The Mountain, Swiveling Like Sunflowers
Imagine what it’s like to be a mountain. Hard iron core. Deeply rooted in the earth, yet piercing the sky. Standing in one spot for millennia – never stepping just a few feet this way to dip a toe in the creek, or stepping a few feet the other way to lay down in the tall, cool grass. But, still, the mountain can see in all directions of the compass, and with a bird’s eye view. The mountain is omniscient.
Perhaps the mountain doesn’t need to step a few feet this way or a few feet that way, because whatever it may wish to experience eventually comes to it. Rain storms gather and then let loose over the mountaintop. Creeks begin to trickle. They form at the top of the mountain and find their way down to the base. Then, as the storm gathers force, the creeks begin to rush. The creek has not only come to the mountain, but has become part of the mountain itself. The water slips into its folds, soaks through its canyons, pools in its valleys.
Then, once the storm has passed, the sun emerges. Its warmth and energy and light act like the wave of a magician’s wand, and soon shoots of grass poke through the topsoil. In a matter of a few days, a blush of green first spreads south, and then east and then west and then north. What was once brown and barren is now green and fertile. The mountain now possesses its own bed of tall, cool grass. The grass has come to it.

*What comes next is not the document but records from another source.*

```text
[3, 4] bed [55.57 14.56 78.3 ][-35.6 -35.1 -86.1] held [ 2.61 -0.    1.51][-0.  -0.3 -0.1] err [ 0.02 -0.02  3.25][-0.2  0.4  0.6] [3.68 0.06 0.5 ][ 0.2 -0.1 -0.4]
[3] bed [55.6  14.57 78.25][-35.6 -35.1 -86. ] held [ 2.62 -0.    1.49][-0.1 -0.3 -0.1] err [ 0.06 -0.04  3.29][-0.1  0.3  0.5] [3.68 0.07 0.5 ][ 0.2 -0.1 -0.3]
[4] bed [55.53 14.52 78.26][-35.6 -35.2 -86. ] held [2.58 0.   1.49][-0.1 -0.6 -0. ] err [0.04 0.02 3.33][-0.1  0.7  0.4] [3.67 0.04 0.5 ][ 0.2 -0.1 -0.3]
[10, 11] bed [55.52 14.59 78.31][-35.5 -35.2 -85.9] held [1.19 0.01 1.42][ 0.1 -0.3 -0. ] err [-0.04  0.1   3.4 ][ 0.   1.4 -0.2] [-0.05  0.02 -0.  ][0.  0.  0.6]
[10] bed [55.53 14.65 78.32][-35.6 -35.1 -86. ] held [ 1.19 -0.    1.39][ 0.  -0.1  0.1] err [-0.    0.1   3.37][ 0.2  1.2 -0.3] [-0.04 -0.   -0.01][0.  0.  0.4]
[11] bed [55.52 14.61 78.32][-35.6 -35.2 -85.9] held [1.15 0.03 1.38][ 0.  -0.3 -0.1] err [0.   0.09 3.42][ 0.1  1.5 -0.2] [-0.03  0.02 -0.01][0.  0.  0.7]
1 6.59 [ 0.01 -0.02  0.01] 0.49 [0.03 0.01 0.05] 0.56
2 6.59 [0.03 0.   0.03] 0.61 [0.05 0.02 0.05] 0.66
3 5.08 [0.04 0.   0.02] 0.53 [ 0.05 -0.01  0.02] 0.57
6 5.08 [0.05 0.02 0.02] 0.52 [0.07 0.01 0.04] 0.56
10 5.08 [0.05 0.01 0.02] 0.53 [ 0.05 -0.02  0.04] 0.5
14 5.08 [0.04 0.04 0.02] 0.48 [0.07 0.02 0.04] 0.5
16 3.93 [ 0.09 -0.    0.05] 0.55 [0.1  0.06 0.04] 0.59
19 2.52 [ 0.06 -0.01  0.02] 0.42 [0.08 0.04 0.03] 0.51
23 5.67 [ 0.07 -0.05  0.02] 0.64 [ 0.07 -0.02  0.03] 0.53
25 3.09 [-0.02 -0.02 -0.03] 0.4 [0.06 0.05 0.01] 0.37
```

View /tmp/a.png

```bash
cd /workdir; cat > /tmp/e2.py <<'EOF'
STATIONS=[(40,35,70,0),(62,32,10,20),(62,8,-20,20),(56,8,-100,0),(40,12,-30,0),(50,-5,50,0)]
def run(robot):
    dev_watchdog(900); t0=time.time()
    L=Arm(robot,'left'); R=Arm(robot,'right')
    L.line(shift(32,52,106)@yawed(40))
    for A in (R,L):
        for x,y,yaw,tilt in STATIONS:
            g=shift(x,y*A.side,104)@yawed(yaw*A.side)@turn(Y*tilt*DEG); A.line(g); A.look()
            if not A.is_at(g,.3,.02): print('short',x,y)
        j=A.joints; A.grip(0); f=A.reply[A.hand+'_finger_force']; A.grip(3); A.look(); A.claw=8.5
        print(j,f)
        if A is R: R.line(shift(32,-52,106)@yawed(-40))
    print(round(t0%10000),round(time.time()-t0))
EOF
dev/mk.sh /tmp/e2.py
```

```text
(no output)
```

And so on and so on. The mountain suffers fierce windstorms and hurricanes. It cycles through sunbaked drought and pelts of blue ice. Its trees fall. Its boulders tumble. Rivers of mud reshape its valleys. And yet is stands. Forever exposed, forever vulnerable. The mountain does not scramble to build a roof over its head, or skitter over to a taller, bigger mountain and hide behind its skirt. The mountain simply lets the wind rip across its body, permits the unfathomable cold to penetrate its belly, the unbearable heat to scorch its nose. And the gift of this permission – this allowance to let life howl outs its occasional violence and anger and malevolence – is the peace of the quiet mornings; the embrace of the tall, cool grass; the starfield on a clear, bright night; the gentle and life-giving energy of a single drop of water that trembles on the tip of a branch.
Weather has so many expressions. So many voices. So many ways of being. And so does life. Life is going to continue coming at us. Charging at full speed with a force that is both energizing and depleting, exciting and terrifying. Sometimes we will be lulled, sometimes we will be prodded. Sometimes we will be surrounded by a leafy canopy of abundance and well-being, other times that canopy will be shorn and stripped bare. But if we are the mountain, and trust in the cycle - trust in the return of spring and flowers and soft grass and fragrant meadows – then we will be fluid. Flexible. Able to bend in the storm. Sure to stand upright once again after the tempest has past, and turn our various blooms toward the sun. Swiveling like a field of sunflowers.